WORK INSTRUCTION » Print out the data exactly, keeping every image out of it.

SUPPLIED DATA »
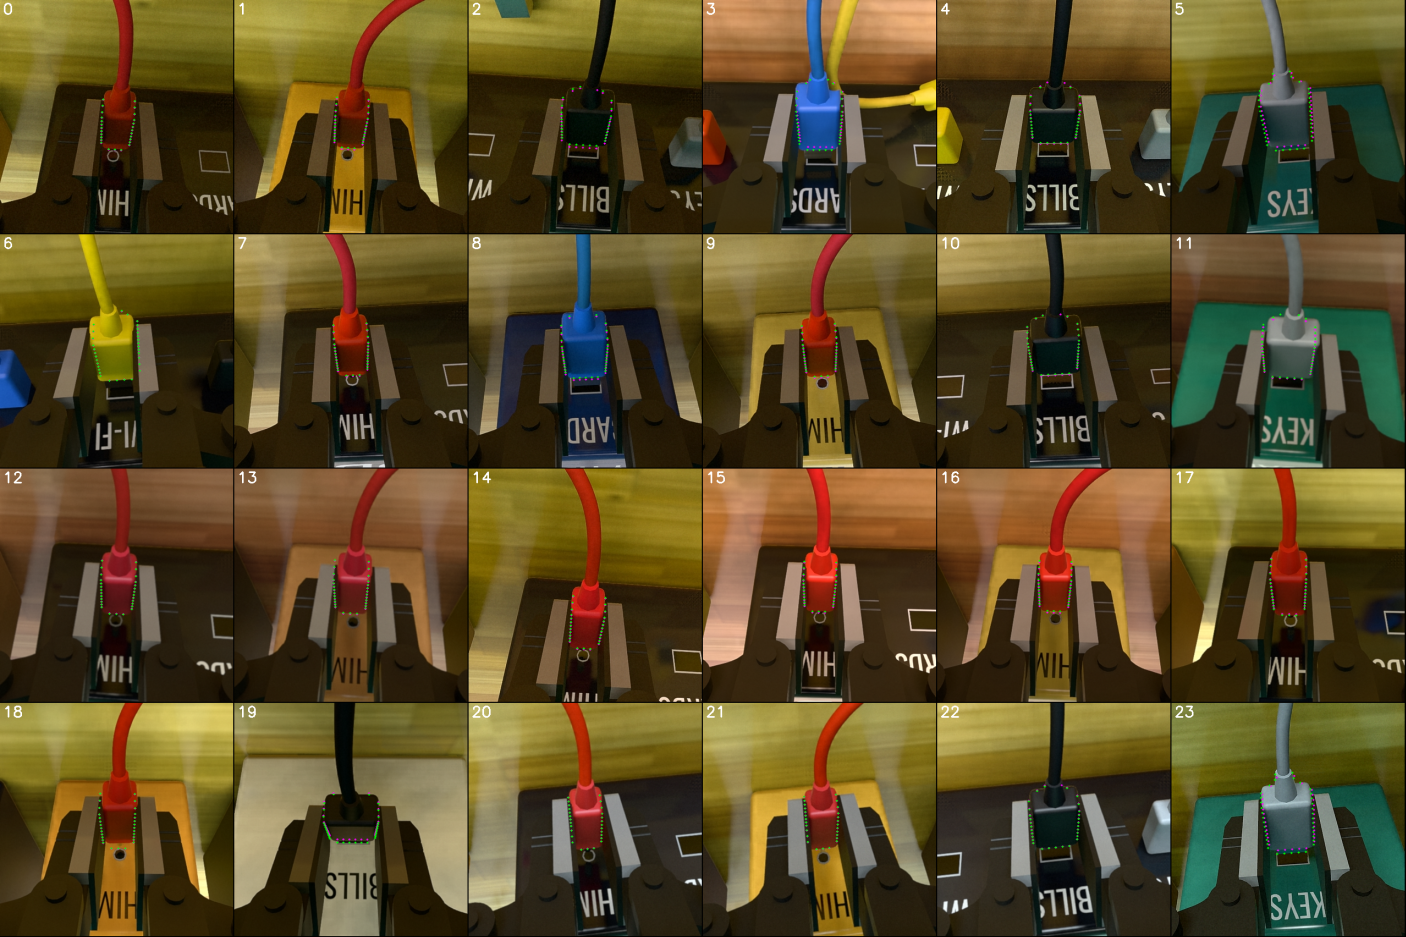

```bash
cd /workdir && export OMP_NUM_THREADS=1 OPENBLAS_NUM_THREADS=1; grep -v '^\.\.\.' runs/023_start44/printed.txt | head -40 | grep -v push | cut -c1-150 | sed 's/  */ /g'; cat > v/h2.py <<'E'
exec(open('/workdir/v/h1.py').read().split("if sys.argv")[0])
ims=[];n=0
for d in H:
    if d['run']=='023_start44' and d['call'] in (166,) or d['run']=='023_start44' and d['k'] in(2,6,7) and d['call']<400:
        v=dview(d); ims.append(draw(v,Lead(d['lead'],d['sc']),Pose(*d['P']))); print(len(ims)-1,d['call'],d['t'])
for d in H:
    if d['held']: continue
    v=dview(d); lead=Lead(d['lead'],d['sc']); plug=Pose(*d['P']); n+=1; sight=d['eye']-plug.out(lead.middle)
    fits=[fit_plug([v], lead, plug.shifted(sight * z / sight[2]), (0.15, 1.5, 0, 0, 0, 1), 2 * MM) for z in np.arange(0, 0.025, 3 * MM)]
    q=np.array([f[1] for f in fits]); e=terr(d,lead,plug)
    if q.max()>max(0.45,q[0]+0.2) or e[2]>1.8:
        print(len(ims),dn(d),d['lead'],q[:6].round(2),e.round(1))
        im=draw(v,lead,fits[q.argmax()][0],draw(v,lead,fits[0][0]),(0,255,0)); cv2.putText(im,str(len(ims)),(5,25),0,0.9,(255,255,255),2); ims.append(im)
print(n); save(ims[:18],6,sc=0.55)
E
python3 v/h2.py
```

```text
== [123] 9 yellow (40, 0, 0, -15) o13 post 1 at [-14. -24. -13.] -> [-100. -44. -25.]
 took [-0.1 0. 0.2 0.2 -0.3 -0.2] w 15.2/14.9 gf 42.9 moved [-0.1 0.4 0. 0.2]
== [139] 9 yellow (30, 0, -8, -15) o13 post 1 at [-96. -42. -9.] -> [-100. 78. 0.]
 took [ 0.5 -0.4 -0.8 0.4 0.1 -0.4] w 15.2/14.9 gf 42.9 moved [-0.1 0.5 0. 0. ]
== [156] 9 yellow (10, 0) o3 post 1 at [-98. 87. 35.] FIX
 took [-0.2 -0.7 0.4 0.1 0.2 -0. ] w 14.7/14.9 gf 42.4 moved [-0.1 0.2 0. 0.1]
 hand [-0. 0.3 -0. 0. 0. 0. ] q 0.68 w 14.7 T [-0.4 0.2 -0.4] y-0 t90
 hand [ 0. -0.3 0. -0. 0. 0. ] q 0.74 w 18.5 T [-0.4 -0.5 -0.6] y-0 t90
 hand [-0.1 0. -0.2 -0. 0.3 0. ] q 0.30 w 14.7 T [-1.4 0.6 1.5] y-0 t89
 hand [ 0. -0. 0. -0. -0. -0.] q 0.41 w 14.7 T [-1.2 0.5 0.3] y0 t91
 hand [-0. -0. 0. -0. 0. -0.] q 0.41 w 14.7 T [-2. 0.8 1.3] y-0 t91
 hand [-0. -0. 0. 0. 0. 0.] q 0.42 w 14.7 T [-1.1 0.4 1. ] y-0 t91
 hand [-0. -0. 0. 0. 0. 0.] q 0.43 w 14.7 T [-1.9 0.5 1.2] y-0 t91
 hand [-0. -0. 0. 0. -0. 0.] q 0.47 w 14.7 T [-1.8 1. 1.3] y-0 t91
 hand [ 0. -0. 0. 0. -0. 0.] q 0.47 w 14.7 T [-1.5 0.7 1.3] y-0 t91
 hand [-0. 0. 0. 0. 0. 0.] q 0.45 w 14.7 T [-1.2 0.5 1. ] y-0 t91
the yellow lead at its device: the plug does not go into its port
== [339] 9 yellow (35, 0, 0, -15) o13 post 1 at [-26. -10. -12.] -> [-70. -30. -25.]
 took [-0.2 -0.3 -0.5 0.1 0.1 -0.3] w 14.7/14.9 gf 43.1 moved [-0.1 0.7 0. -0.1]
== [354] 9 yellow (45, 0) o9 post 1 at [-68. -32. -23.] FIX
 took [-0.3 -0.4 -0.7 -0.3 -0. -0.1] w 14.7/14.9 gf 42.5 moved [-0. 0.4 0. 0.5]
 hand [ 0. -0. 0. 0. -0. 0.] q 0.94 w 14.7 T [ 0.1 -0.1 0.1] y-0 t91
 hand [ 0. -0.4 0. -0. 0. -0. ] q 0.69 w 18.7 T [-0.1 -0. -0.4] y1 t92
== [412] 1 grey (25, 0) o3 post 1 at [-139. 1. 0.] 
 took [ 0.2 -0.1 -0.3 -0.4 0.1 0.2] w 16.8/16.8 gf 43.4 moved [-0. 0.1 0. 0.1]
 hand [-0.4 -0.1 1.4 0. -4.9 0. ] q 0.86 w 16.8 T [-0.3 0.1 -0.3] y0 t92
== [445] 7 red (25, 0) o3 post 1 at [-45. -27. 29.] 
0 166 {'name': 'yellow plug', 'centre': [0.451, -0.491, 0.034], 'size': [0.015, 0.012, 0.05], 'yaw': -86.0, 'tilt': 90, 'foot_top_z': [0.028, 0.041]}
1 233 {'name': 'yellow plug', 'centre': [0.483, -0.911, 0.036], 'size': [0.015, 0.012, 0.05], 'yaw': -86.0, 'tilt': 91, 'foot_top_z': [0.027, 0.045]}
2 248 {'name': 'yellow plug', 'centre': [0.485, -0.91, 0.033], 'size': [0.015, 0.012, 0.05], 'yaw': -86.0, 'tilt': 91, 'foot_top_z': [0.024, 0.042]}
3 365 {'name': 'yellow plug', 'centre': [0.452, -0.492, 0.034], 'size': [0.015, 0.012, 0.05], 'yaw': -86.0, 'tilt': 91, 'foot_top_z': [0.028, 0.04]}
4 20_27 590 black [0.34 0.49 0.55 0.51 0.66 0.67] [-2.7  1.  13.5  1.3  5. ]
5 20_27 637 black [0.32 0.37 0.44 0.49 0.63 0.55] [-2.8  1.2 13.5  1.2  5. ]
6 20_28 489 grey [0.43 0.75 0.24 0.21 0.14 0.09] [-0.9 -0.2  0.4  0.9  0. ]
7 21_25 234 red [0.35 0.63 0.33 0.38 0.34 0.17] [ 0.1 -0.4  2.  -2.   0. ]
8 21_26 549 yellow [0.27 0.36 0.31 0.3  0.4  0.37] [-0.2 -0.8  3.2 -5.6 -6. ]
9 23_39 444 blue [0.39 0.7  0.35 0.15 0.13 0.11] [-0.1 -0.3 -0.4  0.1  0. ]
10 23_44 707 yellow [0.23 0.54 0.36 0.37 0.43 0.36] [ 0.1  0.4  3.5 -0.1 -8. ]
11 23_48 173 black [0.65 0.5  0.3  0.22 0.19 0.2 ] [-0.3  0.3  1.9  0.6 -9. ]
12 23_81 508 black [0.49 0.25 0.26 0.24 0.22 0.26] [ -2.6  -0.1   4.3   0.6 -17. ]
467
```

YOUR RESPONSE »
```bash
cd /workdir && export OMP_NUM_THREADS=1 OPENBLAS_NUM_THREADS=1; grep -v '^\.\.\.' runs/023_start44/printed.txt | head -40 | grep -v push | cut -c1-150 | sed 's/  */ /g'; cat > v/h2.py <<'E'
exec(open('/workdir/v/h1.py').read().split("if sys.argv")[0])
ims=[];n=0
for d in H:
    if d['run']=='023_start44' and d['call'] in (166,) or d['run']=='023_start44' and d['k'] in(2,6,7) and d['call']<400:
        v=dview(d); ims.append(draw(v,Lead(d['lead'],d['sc']),Pose(*d['P']))); print(len(ims)-1,d['call'],d['t'])
for d in H:
    if d['held']: continue
    v=dview(d); lead=Lead(d['lead'],d['sc']); plug=Pose(*d['P']); n+=1; sight=d['eye']-plug.out(lead.middle)
    fits=[fit_plug([v], lead, plug.shifted(sight * z / sight[2]), (0.15, 1.5, 0, 0, 0, 1), 2 * MM) for z in np.arange(0, 0.025, 3 * MM)]
    q=np.array([f[1] for f in fits]); e=terr(d,lead,plug)
    if q.max()>max(0.45,q[0]+0.2) or e[2]>1.8:
        print(len(ims),dn(d),d['lead'],q[:6].round(2),e.round(1))
        im=draw(v,lead,fits[q.argmax()][0],draw(v,lead,fits[0][0]),(0,255,0)); cv2.putText(im,str(len(ims)),(5,25),0,0.9,(255,255,255),2); ims.append(im)
print(n); save(ims[:18],6,sc=0.55)
E
python3 v/h2.py
```

```text
== [123] 9 yellow (40, 0, 0, -15) o13 post 1 at [-14. -24. -13.] -> [-100. -44. -25.]
 took [-0.1 0. 0.2 0.2 -0.3 -0.2] w 15.2/14.9 gf 42.9 moved [-0.1 0.4 0. 0.2]
== [139] 9 yellow (30, 0, -8, -15) o13 post 1 at [-96. -42. -9.] -> [-100. 78. 0.]
 took [ 0.5 -0.4 -0.8 0.4 0.1 -0.4] w 15.2/14.9 gf 42.9 moved [-0.1 0.5 0. 0. ]
== [156] 9 yellow (10, 0) o3 post 1 at [-98. 87. 35.] FIX
 took [-0.2 -0.7 0.4 0.1 0.2 -0. ] w 14.7/14.9 gf 42.4 moved [-0.1 0.2 0. 0.1]
 hand [-0. 0.3 -0. 0. 0. 0. ] q 0.68 w 14.7 T [-0.4 0.2 -0.4] y-0 t90
 hand [ 0. -0.3 0. -0. 0. 0. ] q 0.74 w 18.5 T [-0.4 -0.5 -0.6] y-0 t90
 hand [-0.1 0. -0.2 -0. 0.3 0. ] q 0.30 w 14.7 T [-1.4 0.6 1.5] y-0 t89
 hand [ 0. -0. 0. -0. -0. -0.] q 0.41 w 14.7 T [-1.2 0.5 0.3] y0 t91
 hand [-0. -0. 0. -0. 0. -0.] q 0.41 w 14.7 T [-2. 0.8 1.3] y-0 t91
 hand [-0. -0. 0. 0. 0. 0.] q 0.42 w 14.7 T [-1.1 0.4 1. ] y-0 t91
 hand [-0. -0. 0. 0. 0. 0.] q 0.43 w 14.7 T [-1.9 0.5 1.2] y-0 t91
 hand [-0. -0. 0. 0. -0. 0.] q 0.47 w 14.7 T [-1.8 1. 1.3] y-0 t91
 hand [ 0. -0. 0. 0. -0. 0.] q 0.47 w 14.7 T [-1.5 0.7 1.3] y-0 t91
 hand [-0. 0. 0. 0. 0. 0.] q 0.45 w 14.7 T [-1.2 0.5 1. ] y-0 t91
the yellow lead at its device: the plug does not go into its port
== [339] 9 yellow (35, 0, 0, -15) o13 post 1 at [-26. -10. -12.] -> [-70. -30. -25.]
 took [-0.2 -0.3 -0.5 0.1 0.1 -0.3] w 14.7/14.9 gf 43.1 moved [-0.1 0.7 0. -0.1]
== [354] 9 yellow (45, 0) o9 post 1 at [-68. -32. -23.] FIX
 took [-0.3 -0.4 -0.7 -0.3 -0. -0.1] w 14.7/14.9 gf 42.5 moved [-0. 0.4 0. 0.5]
 hand [ 0. -0. 0. 0. -0. 0.] q 0.94 w 14.7 T [ 0.1 -0.1 0.1] y-0 t91
 hand [ 0. -0.4 0. -0. 0. -0. ] q 0.69 w 18.7 T [-0.1 -0. -0.4] y1 t92
== [412] 1 grey (25, 0) o3 post 1 at [-139. 1. 0.] 
 took [ 0.2 -0.1 -0.3 -0.4 0.1 0.2] w 16.8/16.8 gf 43.4 moved [-0. 0.1 0. 0.1]
 hand [-0.4 -0.1 1.4 0. -4.9 0. ] q 0.86 w 16.8 T [-0.3 0.1 -0.3] y0 t92
== [445] 7 red (25, 0) o3 post 1 at [-45. -27. 29.] 
0 166 {'name': 'yellow plug', 'centre': [0.451, -0.491, 0.034], 'size': [0.015, 0.012, 0.05], 'yaw': -86.0, 'tilt': 90, 'foot_top_z': [0.028, 0.041]}
1 233 {'name': 'yellow plug', 'centre': [0.483, -0.911, 0.036], 'size': [0.015, 0.012, 0.05], 'yaw': -86.0, 'tilt': 91, 'foot_top_z': [0.027, 0.045]}
2 248 {'name': 'yellow plug', 'centre': [0.485, -0.91, 0.033], 'size': [0.015, 0.012, 0.05], 'yaw': -86.0, 'tilt': 91, 'foot_top_z': [0.024, 0.042]}
3 365 {'name': 'yellow plug', 'centre': [0.452, -0.492, 0.034], 'size': [0.015, 0.012, 0.05], 'yaw': -86.0, 'tilt': 91, 'foot_top_z': [0.028, 0.04]}
4 20_27 590 black [0.34 0.49 0.55 0.51 0.66 0.67] [-2.7  1.  13.5  1.3  5. ]
5 20_27 637 black [0.32 0.37 0.44 0.49 0.63 0.55] [-2.8  1.2 13.5  1.2  5. ]
6 20_28 489 grey [0.43 0.75 0.24 0.21 0.14 0.09] [-0.9 -0.2  0.4  0.9  0. ]
7 21_25 234 red [0.35 0.63 0.33 0.38 0.34 0.17] [ 0.1 -0.4  2.  -2.   0. ]
8 21_26 549 yellow [0.27 0.36 0.31 0.3  0.4  0.37] [-0.2 -0.8  3.2 -5.6 -6. ]
9 23_39 444 blue [0.39 0.7  0.35 0.15 0.13 0.11] [-0.1 -0.3 -0.4  0.1  0. ]
10 23_44 707 yellow [0.23 0.54 0.36 0.37 0.43 0.36] [ 0.1  0.4  3.5 -0.1 -8. ]
11 23_48 173 black [0.65 0.5  0.3  0.22 0.19 0.2 ] [-0.3  0.3  1.9  0.6 -9. ]
12 23_81 508 black [0.49 0.25 0.26 0.24 0.22 0.26] [ -2.6  -0.1   4.3   0.6 -17. ]
467
```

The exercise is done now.